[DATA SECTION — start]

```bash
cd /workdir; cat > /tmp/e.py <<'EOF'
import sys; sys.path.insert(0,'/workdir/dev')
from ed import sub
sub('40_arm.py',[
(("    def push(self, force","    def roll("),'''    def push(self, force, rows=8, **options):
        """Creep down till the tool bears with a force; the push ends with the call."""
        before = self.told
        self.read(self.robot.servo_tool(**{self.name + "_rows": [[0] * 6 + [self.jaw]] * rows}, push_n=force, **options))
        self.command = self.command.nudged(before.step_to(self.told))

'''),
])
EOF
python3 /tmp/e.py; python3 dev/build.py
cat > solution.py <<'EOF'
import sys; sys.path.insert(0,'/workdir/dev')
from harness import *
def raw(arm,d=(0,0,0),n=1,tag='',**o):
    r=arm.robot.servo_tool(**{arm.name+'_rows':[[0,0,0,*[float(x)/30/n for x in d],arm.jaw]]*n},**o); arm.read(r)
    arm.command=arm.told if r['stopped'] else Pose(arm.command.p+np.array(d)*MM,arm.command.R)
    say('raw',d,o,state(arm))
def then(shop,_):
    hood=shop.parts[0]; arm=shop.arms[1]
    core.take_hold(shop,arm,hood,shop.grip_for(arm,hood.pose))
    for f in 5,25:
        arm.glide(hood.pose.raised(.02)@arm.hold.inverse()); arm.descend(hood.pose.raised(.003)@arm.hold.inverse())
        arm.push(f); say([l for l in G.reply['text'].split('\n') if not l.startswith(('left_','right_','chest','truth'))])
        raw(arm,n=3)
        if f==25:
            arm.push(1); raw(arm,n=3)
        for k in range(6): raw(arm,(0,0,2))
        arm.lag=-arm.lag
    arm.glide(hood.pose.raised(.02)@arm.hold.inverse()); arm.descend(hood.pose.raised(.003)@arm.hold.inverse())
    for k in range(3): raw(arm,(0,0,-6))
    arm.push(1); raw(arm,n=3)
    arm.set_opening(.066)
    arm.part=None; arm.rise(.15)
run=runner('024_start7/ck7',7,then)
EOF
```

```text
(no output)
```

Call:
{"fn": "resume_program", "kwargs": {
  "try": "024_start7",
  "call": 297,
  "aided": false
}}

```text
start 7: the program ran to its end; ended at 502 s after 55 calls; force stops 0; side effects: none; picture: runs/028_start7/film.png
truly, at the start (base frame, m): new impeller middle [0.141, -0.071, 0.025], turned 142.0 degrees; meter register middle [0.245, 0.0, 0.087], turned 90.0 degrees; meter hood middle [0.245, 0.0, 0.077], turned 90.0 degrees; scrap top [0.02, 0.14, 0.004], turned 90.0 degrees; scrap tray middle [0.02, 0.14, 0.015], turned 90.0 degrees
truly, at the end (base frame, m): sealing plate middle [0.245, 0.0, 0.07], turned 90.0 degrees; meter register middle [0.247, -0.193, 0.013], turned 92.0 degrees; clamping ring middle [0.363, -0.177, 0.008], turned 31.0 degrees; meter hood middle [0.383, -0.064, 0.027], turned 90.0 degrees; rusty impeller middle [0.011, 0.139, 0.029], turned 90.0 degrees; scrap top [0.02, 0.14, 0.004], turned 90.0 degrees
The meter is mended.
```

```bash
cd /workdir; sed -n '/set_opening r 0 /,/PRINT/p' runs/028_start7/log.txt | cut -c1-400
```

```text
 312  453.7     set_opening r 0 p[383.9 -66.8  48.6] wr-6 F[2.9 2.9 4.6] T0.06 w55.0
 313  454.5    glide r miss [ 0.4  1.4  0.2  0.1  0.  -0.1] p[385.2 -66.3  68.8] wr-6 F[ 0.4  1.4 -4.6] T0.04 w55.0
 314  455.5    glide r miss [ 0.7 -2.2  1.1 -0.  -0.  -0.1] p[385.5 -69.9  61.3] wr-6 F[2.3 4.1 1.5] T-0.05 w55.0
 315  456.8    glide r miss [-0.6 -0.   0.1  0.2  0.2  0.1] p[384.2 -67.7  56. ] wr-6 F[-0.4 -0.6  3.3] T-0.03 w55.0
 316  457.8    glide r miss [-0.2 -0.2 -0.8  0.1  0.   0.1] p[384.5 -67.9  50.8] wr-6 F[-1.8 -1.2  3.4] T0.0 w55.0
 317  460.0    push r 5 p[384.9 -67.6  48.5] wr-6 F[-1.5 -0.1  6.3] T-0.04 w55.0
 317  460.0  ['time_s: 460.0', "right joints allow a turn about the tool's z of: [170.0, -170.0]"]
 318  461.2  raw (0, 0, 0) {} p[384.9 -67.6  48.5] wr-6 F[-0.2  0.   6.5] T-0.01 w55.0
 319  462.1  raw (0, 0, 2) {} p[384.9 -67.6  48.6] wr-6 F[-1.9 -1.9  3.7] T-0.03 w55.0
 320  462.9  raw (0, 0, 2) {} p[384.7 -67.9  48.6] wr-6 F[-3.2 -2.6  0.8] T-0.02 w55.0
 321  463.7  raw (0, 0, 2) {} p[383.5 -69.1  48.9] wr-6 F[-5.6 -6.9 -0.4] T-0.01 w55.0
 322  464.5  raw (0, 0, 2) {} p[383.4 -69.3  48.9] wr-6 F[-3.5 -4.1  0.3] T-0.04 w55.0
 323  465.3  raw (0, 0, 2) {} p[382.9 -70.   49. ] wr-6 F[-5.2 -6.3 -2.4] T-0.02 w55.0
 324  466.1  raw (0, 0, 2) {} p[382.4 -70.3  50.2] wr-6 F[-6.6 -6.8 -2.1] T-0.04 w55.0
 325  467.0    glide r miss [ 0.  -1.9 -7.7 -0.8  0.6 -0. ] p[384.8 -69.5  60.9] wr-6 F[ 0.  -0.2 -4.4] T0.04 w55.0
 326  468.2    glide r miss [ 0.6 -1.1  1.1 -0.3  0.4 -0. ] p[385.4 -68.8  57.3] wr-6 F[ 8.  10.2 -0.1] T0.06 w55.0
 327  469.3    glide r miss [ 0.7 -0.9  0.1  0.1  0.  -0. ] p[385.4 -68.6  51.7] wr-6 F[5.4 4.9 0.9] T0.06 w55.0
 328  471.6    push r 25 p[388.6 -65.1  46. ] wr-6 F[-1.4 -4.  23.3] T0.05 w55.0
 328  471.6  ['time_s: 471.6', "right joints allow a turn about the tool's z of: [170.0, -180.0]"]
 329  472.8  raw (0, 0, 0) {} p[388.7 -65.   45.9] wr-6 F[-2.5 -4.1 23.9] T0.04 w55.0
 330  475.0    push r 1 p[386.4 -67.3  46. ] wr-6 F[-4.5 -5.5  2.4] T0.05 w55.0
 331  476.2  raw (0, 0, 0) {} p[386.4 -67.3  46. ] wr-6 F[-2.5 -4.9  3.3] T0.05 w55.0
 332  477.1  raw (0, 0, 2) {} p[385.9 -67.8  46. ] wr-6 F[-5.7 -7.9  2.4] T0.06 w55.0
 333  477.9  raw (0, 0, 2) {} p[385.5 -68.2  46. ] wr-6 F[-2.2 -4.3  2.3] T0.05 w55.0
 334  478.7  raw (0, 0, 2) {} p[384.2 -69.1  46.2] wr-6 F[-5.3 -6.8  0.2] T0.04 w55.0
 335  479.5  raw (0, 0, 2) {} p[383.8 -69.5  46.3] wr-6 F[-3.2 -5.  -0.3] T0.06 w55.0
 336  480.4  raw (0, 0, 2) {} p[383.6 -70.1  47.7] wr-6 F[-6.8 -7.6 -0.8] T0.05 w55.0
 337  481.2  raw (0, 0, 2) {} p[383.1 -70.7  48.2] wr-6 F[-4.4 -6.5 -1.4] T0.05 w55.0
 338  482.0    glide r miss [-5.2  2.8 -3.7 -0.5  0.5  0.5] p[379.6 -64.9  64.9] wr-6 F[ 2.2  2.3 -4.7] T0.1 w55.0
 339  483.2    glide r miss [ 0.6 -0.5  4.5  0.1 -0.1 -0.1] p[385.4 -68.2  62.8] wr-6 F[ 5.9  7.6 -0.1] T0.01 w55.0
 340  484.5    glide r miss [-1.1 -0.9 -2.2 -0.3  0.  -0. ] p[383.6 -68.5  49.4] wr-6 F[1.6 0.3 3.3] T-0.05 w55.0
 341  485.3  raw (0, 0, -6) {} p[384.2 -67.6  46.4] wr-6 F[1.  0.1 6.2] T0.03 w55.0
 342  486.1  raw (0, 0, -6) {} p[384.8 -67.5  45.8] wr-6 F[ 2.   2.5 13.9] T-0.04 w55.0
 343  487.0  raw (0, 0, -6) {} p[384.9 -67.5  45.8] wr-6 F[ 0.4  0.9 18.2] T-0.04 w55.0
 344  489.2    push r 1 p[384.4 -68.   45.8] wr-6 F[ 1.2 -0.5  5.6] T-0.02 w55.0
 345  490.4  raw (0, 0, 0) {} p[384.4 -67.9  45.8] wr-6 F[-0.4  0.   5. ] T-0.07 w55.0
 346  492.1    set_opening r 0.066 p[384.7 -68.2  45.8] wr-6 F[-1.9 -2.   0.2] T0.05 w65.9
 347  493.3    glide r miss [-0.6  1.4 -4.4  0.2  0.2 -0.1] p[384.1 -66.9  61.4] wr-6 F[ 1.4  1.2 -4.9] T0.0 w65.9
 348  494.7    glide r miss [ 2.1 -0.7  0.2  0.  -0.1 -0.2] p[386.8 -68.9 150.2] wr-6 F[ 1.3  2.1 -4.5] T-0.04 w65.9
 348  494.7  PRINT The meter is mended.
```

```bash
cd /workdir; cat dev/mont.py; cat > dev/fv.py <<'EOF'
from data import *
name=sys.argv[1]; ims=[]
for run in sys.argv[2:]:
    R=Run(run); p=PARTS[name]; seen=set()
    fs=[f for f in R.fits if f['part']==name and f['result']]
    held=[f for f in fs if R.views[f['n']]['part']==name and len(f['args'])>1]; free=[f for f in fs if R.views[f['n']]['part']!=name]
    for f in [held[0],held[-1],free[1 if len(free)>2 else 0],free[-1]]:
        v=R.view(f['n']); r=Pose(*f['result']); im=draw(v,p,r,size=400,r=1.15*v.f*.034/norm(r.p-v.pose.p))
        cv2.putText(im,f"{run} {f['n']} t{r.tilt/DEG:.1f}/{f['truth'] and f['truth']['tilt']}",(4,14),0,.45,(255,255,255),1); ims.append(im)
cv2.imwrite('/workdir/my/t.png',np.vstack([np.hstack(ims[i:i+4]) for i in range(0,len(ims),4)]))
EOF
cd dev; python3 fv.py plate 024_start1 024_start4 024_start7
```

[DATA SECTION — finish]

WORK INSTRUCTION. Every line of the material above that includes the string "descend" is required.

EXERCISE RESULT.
        arm.glide(hood.pose.raised(.02)@arm.hold.inverse()); arm.descend(hood.pose.raised(.003)@arm.hold.inverse())
    arm.glide(hood.pose.raised(.02)@arm.hold.inverse()); arm.descend(hood.pose.raised(.003)@arm.hold.inverse())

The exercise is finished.